Then she spotted one drone spinning in circles. Not just turning—spinning. Wildly. Almost ridiculously. 

Yep. That had to be her. 

Dora zipped toward her, but just as she arrived, a chat window blinked open. 

JONQUIL:
OMG… That is Dr. Elara Xing’s daughter. She is NOT supposed to be here. 

She was hit by a truck back in the ’70s. Elara created this entire program to bring her back—to make her immortal in some way. The theory was, if biological resurrection wasn’t available, consciousness could be preserved digitally. Molly was the first test subject. 

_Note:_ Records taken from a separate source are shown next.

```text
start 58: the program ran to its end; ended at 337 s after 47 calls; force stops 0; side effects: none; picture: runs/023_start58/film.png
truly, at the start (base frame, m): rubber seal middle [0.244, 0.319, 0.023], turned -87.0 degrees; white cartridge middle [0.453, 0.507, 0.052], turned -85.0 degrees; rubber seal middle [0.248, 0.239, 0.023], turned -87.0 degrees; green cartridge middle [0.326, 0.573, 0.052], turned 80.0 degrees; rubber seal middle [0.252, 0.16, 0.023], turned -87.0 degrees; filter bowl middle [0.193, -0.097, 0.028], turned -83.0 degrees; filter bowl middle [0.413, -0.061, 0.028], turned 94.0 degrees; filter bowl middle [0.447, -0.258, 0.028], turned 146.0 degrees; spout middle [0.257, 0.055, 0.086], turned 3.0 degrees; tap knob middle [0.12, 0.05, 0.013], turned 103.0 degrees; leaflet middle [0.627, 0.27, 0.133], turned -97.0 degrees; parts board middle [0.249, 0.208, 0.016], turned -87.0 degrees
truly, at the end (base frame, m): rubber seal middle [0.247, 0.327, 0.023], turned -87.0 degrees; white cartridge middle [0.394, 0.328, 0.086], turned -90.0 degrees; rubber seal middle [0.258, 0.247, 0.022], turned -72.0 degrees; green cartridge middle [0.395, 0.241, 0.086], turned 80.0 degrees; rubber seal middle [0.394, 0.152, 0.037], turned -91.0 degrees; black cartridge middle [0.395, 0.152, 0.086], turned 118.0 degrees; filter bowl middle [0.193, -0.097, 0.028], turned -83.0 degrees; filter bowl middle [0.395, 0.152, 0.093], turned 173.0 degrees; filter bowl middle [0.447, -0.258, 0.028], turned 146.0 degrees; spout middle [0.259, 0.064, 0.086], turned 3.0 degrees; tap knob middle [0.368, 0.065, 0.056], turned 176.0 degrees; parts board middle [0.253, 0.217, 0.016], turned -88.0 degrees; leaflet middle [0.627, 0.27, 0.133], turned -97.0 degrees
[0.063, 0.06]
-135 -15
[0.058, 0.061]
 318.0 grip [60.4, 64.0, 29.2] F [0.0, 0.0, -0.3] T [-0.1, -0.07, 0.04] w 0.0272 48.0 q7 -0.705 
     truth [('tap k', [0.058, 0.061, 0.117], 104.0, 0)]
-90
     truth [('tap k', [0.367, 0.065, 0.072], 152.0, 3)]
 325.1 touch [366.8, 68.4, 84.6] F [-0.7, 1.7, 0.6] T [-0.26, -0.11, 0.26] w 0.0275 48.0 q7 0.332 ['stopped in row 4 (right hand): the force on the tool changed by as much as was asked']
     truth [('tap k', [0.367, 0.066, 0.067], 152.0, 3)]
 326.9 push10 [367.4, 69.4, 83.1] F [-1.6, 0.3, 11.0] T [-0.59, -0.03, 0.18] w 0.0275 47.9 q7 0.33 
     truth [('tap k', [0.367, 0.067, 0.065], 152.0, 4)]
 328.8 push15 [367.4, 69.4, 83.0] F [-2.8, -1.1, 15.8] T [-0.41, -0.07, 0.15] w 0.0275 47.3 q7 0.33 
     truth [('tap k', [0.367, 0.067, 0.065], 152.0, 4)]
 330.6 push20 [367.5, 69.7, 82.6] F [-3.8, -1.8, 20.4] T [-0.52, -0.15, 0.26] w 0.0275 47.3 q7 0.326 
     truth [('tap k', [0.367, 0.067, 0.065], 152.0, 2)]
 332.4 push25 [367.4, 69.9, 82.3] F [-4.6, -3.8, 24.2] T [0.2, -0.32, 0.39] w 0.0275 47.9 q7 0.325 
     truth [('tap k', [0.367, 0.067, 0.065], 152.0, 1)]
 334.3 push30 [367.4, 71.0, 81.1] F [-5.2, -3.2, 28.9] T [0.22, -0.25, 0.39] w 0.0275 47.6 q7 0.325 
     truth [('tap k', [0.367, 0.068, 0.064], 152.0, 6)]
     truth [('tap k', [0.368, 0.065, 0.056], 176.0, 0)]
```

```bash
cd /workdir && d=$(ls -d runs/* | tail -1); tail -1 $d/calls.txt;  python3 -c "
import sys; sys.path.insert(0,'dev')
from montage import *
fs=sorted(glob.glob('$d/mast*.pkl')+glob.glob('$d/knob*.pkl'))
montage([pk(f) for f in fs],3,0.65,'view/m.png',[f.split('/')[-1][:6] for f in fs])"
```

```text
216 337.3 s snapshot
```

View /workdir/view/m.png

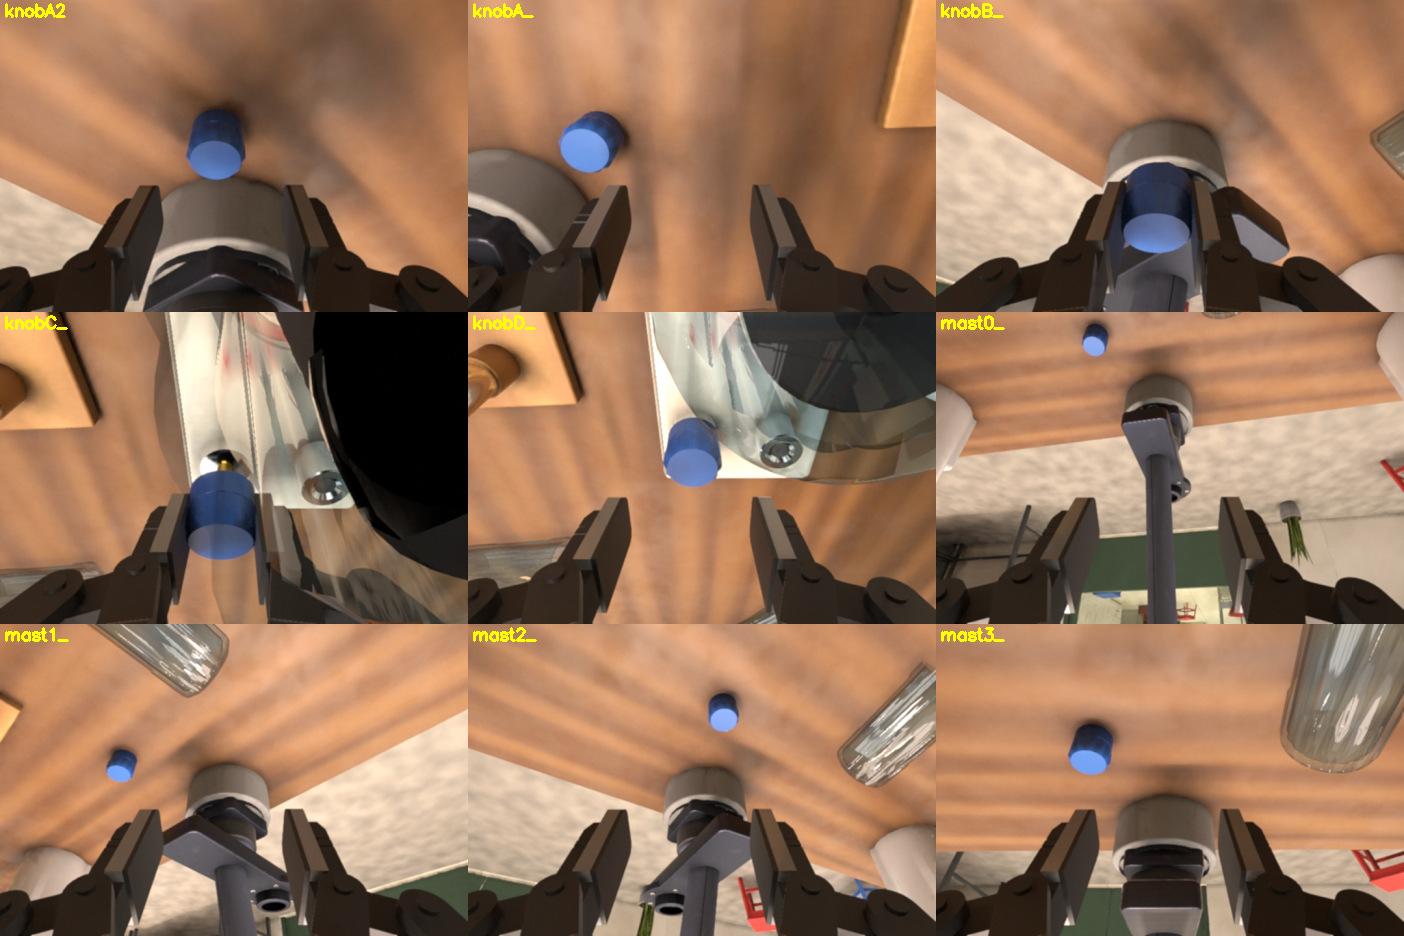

It was always rumored she existed, but no one believed it. The tech just wasn’t there. Or so we thought. 


SIMON:
Jonquil, you clearly know more than most of us. Have you shared this info yet? Could you share it with the group? 


DORA:
Maybe leave out the part about Molly’s mom for now?  I’m with Molly now. 


SIMON:
Yes, good point. Thanks. Ok, we’ll be over there in a sec. 


Jonquil and Simon glided over to where Dora hovered, just beside the spinning drone. 

“Hi,” Dora called gently. “Are you Molly?” 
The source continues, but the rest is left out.